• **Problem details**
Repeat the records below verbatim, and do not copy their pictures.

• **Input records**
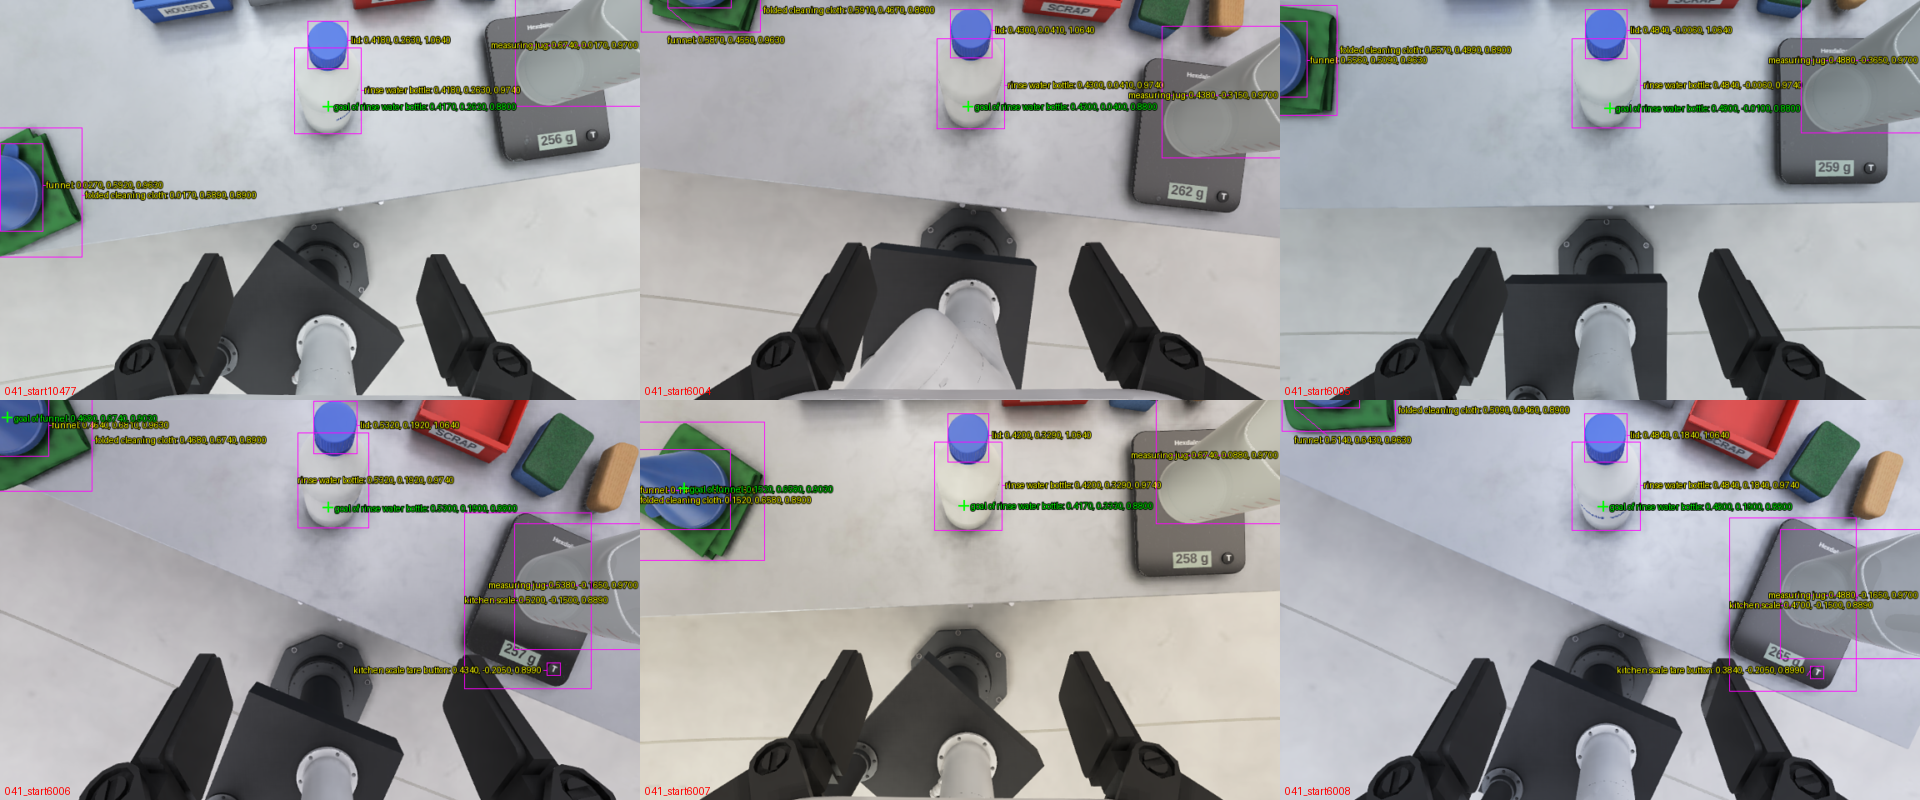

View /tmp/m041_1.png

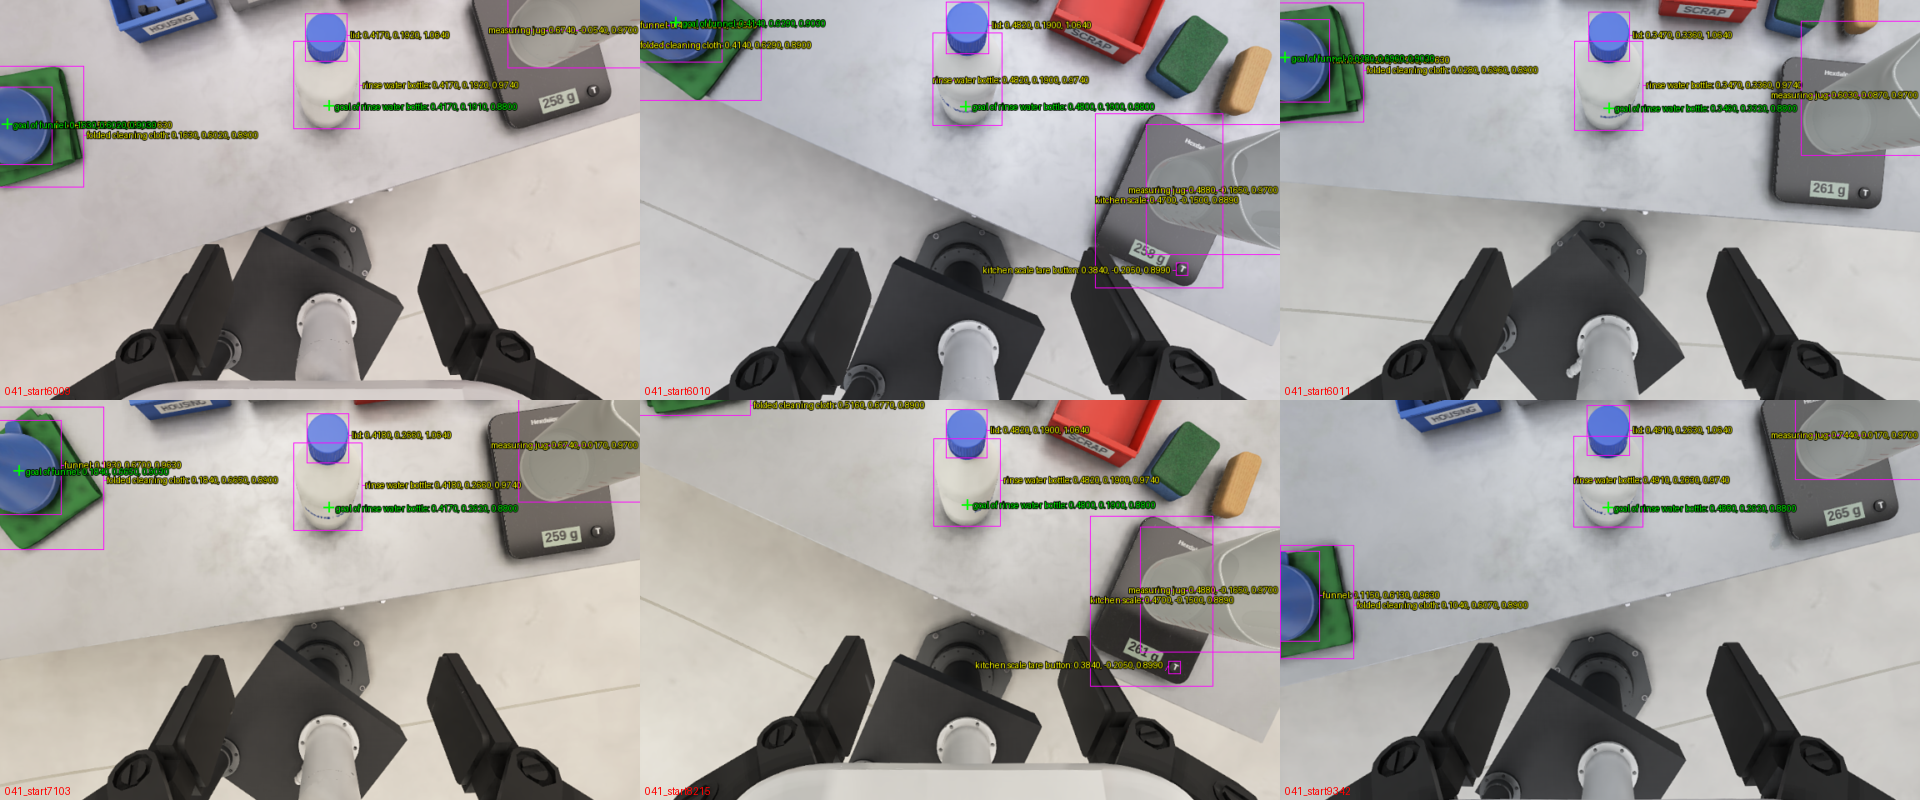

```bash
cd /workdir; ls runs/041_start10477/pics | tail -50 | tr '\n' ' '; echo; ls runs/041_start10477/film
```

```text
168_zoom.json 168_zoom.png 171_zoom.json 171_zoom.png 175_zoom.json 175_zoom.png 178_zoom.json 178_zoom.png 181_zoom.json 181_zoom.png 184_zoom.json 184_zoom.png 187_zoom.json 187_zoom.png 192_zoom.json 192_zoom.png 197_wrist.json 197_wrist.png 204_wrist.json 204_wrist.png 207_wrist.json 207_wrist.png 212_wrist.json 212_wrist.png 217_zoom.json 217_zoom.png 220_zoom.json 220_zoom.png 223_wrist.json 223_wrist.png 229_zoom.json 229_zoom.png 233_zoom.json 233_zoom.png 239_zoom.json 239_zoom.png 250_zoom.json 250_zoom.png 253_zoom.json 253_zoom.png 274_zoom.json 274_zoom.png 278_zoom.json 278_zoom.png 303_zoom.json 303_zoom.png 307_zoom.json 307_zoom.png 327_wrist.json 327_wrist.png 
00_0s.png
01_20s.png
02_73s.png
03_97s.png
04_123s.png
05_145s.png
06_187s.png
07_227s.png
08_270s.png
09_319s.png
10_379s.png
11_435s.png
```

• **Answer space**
View /tmp/m041_1.png


```bash
cd /workdir; ls runs/041_start10477/pics | tail -50 | tr '\n' ' '; echo; ls runs/041_start10477/film
```

```text
168_zoom.json 168_zoom.png 171_zoom.json 171_zoom.png 175_zoom.json 175_zoom.png 178_zoom.json 178_zoom.png 181_zoom.json 181_zoom.png 184_zoom.json 184_zoom.png 187_zoom.json 187_zoom.png 192_zoom.json 192_zoom.png 197_wrist.json 197_wrist.png 204_wrist.json 204_wrist.png 207_wrist.json 207_wrist.png 212_wrist.json 212_wrist.png 217_zoom.json 217_zoom.png 220_zoom.json 220_zoom.png 223_wrist.json 223_wrist.png 229_zoom.json 229_zoom.png 233_zoom.json 233_zoom.png 239_zoom.json 239_zoom.png 250_zoom.json 250_zoom.png 253_zoom.json 253_zoom.png 274_zoom.json 274_zoom.png 278_zoom.json 278_zoom.png 303_zoom.json 303_zoom.png 307_zoom.json 307_zoom.png 327_wrist.json 327_wrist.png 
00_0s.png
01_20s.png
02_73s.png
03_97s.png
04_123s.png
05_145s.png
06_187s.png
07_227s.png
08_270s.png
09_319s.png
10_379s.png
11_435s.png
```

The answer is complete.